Он много знал, но авторитеты на него не имели ни малейшего влияния, — это всего более оскорбляло хорошо учившегося лекаря, который ссылался, как на окончательный суд, на Кювье или на Гумбольдта.
— Да отчего мне, — возражал Евгений Николаевич, — так думать,как Гумбольдт. Он умный человек, много ездил, интересно знать, что он видел и что он думает, но меня-то это не обязывает думать, как он. Гумбольдт носит синий фрак, что же и мне носить синий фрак? Вот, небось, Моисею так вы не верите.
— Знаете ли, — говорил глубоко уязвленный доктор, обращая речь ко мне, — что Евгений Николаевич не видит разницы между религией и наукой — что скажете?
— Разницы нет, — прибавил тот утвердительно, — разве то, что они одно и то же говорят на двух наречиях.
— Да еще то, что одна основана на чудесах, а другая на уме, одна требует веры, а другая знания.

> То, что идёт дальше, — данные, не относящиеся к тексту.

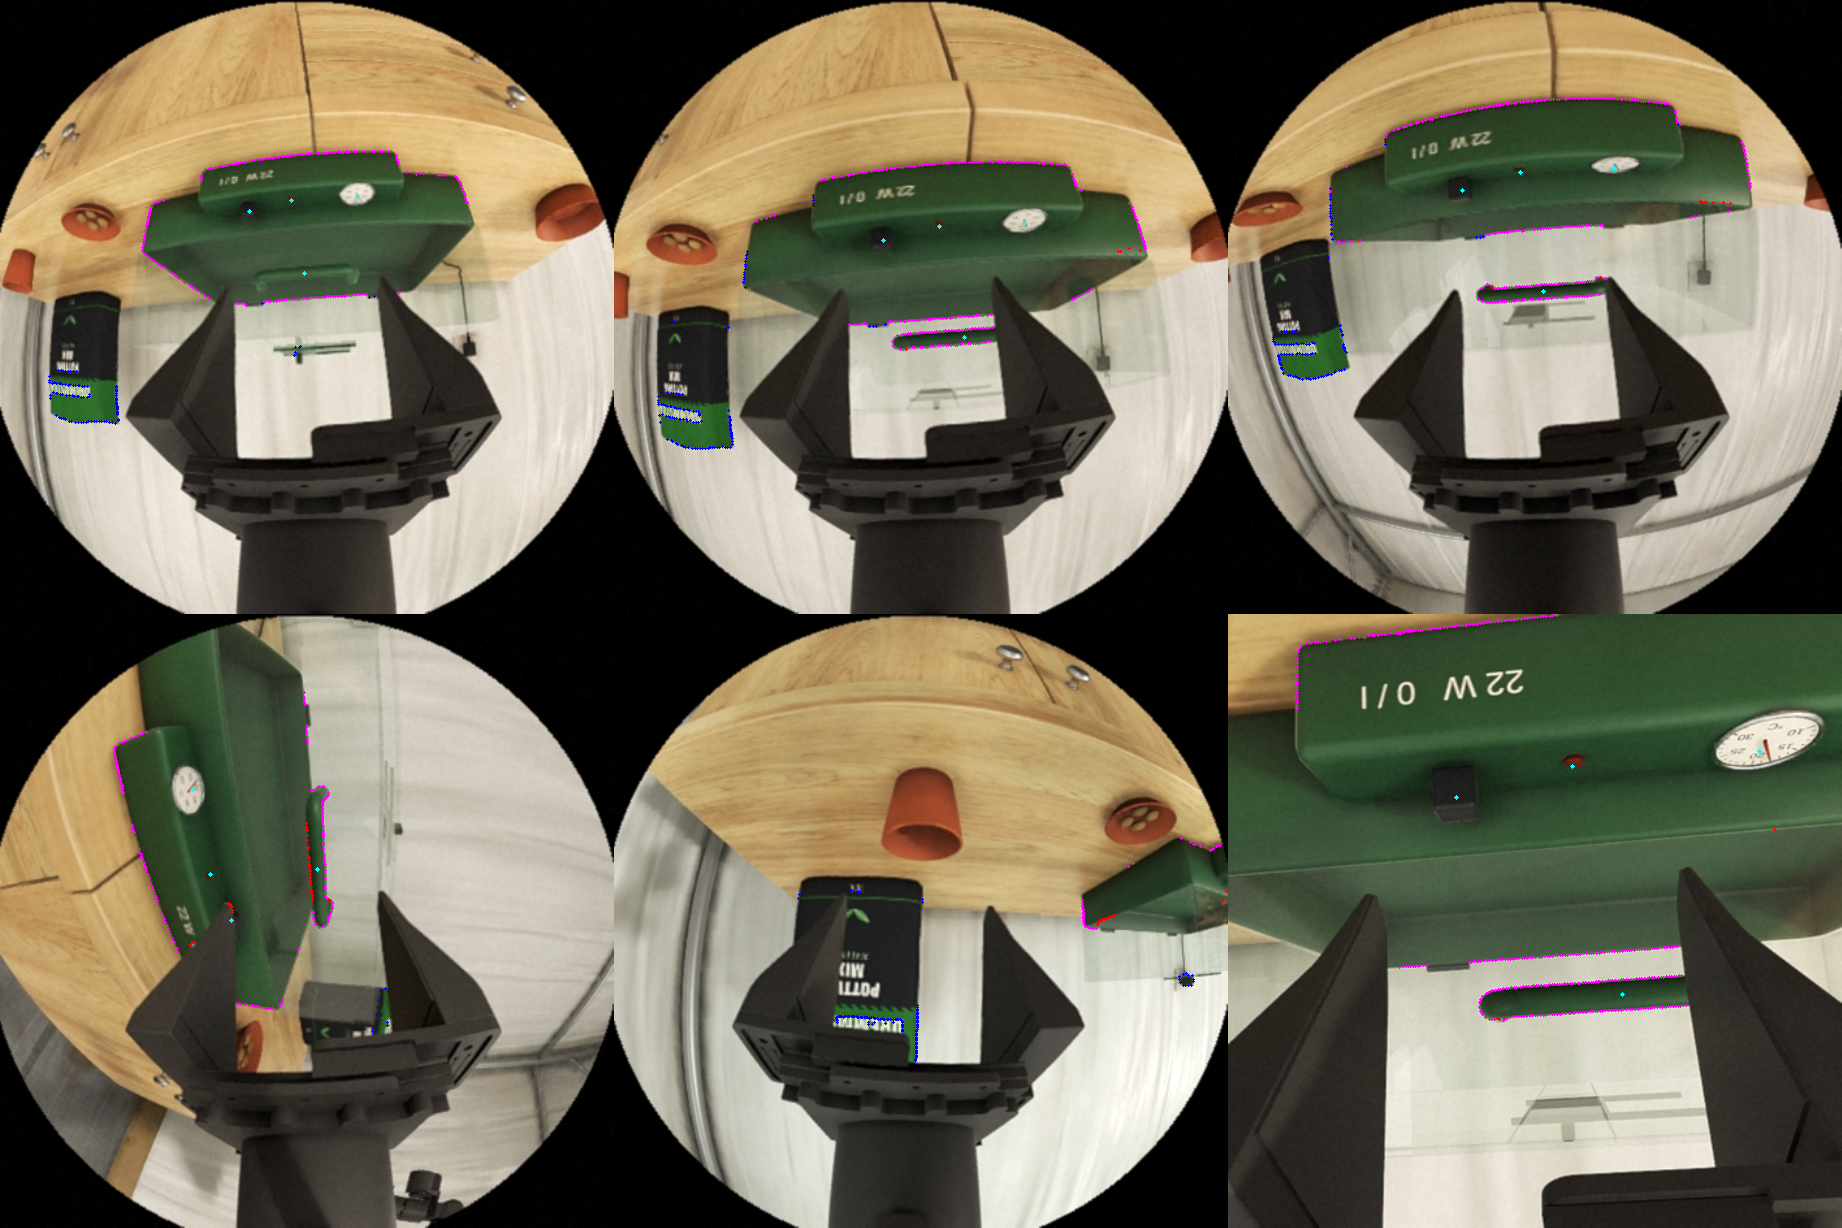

— Ну, чудеса-то там и тут, всё равно, только что религия идет от них, а наука к ним приходит. Религия так уж откровенно и говорит, что умом не поймешь, а есть, говорит, другой ум поумнее, тот, мол, сказывал вот так и так. А наука обманывает, воображая, что понимает как... а в сущности и та и другая доказывают одно, что человек неспособен знать всего, а так кое-что таки понимает; в этом сознаться не хочется, ну, по слабости человеческой люди и верят одни Моисею, другие Кювье. Какая поверка тут? Один рассказывает, как бог создавал зверей и траву, а другой — как их создавала жизненная сила. Противоположность не между знанием и откровением в самом деле, а между сомнением и принятием на веру.
— Да на что же мне принимать на веру какие-нибудь патологические истины, когда я их умом вывожу из законов организма?
— Конечно, было бы не нужно, да ведь ни вы и никто другой не знает этих законов, ну так оно и приходится верить да помнить.
— Вы так рассуждаете, — сказал я ему шутя и взяв его за обе руки, — что я нисколько не удивлюсь, если после вашего возвращения Николай Павлович сделает вас министром народного просвещения.
— Не обвиняйте меня, пожалуйста, не обвиняйте, — возразил он с чувством, — и не шутите над моими мыслями. Я сам шутил над Руссо и знаю, как Вольтер ему писал, что учиться ходить на четвереньках поздно. Трудом тяжелым и мученическим дошел я до того, что понял, откуда всё зло, понял и сам оробел. Я никому не говорил, молчал, но когда страдания и плач людей становились громче и громче, зло очевиднее и очевиднее, тогда я перестал прятать истину. Мы погибшие люди, мы жертвы вековых отклонений и платим за грехинаших праотцев. Где нас лечить! Будущие-то поколения, может, опомнятся.